30 Millionen Dollar wiedergeholt

12. September 2022
Im März 2020 wurde die Metaverse-Plattform Axie Infinity Opfer eines Hacks. Mutmaßlich nordkoreanische Hacker der Gruppe „Lazarus“ griffen die Plattform an und erbeuteten Kryptos im Gegenwert von über 600.000 Millionen Dollar, mehrheitlich Ether und USD Coin.

Nun konnten verschiedene US-Behörden und das Analyse-Unternehmen Chainalysis einen ersten Erfolg melden: Coins im Gegenwert von 30 Millionen Dollar wurden aufgespürt und beschlagnahmt.

Die Fahnder setzen Rückverfolgungstechniken ein, um den Weg der Assets von der Ronin Bridge, einer Seitenkette der Ethereum-Blockchain bis hin zu Tornado Cash zu verfolgen. Tornado Cash ist ein dezentraler Dienst, der besonders starke Maßnahmen zum Schutz der Anonymität der Nutzer ergreift.
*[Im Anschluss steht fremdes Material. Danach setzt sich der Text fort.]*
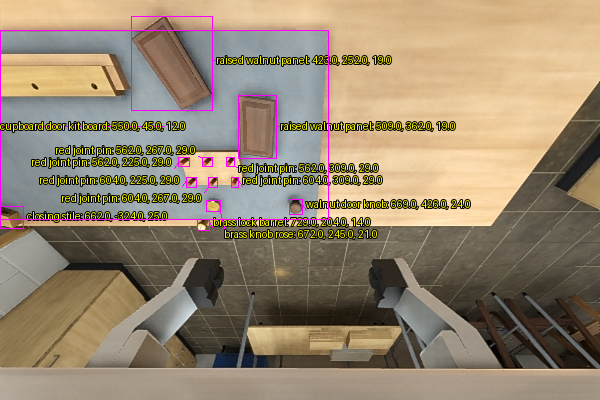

Über die Plattform können unter anderem Kryptowährungen in Fiat - Geld umgetauscht werden. Die starke Anonymität hatte wohl Lazarus angezogen, um eben die gestohlenen Assets in konventionelle Währungen einzutauschen.

Nun zieht die Angelegenheit weitere Kreise: Das US-Finanzministerium untersagt US-Bürgern den Gebrauch der Dienste von Tornado Cash. Das Argument der Behörde lautet: Tornado Cash war eine Anlaufstelle für Cyberkriminelle, die ihre Erlöse aus Straftaten waschen wollten. Nach Angabe des Office of Foreign Assets Control (OFAC), einer Unterbehörde des Ministeriums wurden bisher sieben Milliarden Dollar über die Plattform gewaschen. Die Kryptobörse Coinbase erklärte am Donnerstag, den 08. September, sie gehe gegen das Verbot mit einer Klage vor.